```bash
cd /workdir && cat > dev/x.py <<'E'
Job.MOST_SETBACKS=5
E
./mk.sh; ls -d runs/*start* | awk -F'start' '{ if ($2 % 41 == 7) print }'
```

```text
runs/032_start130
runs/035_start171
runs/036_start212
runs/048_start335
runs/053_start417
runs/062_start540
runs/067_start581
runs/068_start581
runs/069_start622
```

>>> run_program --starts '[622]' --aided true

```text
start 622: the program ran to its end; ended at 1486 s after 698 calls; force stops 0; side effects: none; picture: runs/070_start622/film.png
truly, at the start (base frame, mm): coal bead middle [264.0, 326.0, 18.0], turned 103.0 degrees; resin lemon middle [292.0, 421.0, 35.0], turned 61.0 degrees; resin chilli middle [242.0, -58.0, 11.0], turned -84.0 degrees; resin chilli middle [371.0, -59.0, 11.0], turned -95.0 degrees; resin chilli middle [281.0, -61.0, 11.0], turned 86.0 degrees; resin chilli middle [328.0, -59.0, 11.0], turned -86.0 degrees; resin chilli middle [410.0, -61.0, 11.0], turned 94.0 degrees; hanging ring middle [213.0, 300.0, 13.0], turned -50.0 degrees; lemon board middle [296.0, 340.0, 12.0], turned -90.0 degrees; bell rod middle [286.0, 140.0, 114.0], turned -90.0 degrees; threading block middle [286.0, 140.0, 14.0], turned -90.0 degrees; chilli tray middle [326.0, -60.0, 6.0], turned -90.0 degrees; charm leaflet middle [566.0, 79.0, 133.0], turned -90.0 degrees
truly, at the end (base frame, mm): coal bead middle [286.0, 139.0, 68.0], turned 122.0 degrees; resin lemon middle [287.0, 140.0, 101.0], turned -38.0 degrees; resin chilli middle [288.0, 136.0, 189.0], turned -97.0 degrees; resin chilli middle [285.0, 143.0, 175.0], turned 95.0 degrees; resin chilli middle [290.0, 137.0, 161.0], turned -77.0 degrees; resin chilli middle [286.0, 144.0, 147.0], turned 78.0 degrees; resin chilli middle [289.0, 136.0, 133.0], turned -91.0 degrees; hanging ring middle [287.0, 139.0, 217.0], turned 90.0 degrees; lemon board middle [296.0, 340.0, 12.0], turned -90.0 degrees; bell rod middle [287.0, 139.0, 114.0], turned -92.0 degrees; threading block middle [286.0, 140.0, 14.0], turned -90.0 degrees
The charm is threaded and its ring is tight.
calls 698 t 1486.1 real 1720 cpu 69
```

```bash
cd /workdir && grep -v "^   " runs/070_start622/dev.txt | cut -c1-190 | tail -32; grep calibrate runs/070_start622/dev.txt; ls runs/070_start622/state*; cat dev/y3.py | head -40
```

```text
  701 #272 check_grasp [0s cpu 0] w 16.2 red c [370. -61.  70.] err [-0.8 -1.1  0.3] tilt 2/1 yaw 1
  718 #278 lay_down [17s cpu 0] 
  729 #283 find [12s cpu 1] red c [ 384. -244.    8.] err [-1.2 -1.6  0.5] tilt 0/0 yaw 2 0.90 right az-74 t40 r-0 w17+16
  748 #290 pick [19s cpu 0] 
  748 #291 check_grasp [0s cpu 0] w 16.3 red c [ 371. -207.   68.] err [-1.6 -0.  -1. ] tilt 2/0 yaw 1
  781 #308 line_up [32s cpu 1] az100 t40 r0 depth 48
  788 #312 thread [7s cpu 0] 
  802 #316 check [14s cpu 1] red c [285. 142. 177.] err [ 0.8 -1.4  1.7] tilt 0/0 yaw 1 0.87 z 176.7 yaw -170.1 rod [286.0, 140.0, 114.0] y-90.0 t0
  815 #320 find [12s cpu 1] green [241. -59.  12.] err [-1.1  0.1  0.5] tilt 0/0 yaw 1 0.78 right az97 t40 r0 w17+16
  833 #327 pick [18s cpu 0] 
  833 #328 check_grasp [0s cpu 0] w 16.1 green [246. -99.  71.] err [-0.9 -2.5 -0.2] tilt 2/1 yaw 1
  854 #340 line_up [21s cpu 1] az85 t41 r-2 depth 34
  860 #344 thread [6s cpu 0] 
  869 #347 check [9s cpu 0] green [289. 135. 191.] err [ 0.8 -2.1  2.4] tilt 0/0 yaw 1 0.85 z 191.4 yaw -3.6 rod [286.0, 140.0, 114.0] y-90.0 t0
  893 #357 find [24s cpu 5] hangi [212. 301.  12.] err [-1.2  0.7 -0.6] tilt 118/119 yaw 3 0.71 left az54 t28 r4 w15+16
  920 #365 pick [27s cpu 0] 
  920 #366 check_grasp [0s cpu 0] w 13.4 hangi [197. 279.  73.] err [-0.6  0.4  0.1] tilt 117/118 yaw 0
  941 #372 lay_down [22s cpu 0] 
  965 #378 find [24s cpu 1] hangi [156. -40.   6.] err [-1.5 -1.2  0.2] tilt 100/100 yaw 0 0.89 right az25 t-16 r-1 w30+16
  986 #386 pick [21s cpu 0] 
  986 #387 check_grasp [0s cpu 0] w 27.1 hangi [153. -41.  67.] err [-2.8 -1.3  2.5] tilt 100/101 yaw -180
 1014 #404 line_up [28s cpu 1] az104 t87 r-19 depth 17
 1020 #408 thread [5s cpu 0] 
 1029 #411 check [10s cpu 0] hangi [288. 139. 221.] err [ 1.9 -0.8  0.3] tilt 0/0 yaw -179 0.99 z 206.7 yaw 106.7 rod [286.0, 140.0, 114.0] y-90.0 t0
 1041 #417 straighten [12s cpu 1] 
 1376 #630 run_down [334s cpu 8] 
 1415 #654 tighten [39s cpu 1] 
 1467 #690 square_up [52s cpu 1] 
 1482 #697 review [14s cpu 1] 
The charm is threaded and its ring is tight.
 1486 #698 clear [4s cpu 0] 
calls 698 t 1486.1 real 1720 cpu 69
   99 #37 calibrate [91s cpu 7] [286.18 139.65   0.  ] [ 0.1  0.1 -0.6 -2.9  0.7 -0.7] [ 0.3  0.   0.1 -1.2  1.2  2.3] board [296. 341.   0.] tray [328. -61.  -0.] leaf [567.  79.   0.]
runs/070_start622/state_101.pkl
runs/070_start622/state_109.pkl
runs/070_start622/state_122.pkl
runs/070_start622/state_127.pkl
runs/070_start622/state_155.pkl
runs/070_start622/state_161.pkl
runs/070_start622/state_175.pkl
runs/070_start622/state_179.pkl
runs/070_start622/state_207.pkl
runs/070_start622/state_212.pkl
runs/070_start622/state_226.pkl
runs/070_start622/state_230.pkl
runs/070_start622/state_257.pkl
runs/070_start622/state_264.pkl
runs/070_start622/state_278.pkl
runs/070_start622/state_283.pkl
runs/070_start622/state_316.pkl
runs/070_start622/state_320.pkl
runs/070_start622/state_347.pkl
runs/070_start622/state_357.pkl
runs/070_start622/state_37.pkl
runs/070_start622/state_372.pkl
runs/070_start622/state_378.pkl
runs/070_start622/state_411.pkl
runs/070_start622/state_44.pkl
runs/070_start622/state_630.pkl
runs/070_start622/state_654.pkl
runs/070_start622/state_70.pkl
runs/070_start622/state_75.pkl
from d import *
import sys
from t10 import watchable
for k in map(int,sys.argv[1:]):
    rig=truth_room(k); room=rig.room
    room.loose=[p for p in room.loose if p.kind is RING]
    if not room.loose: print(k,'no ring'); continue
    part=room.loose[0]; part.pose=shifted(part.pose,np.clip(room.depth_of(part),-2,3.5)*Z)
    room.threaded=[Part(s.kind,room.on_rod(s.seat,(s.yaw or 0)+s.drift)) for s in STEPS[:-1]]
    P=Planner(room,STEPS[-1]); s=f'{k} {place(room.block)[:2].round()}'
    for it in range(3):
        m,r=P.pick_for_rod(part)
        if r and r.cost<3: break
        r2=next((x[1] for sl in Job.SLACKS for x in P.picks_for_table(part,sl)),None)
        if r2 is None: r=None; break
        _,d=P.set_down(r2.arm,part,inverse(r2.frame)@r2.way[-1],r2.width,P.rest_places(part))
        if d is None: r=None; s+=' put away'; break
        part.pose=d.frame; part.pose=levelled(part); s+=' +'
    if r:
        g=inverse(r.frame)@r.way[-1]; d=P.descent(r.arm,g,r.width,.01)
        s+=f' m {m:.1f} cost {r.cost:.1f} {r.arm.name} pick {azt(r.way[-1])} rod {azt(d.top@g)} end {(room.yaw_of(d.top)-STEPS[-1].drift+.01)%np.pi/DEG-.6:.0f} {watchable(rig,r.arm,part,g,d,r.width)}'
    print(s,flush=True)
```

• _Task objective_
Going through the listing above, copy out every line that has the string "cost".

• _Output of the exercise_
        if r and r.cost<3: break
        s+=f' m {m:.1f} cost {r.cost:.1f} {r.arm.name} pick {azt(r.way[-1])} rod {azt(d.top@g)} end {(room.yaw_of(d.top)-STEPS[-1].drift+.01)%np.pi/DEG-.6:.0f} {watchable(rig,r.arm,part,g,d,r.width)}'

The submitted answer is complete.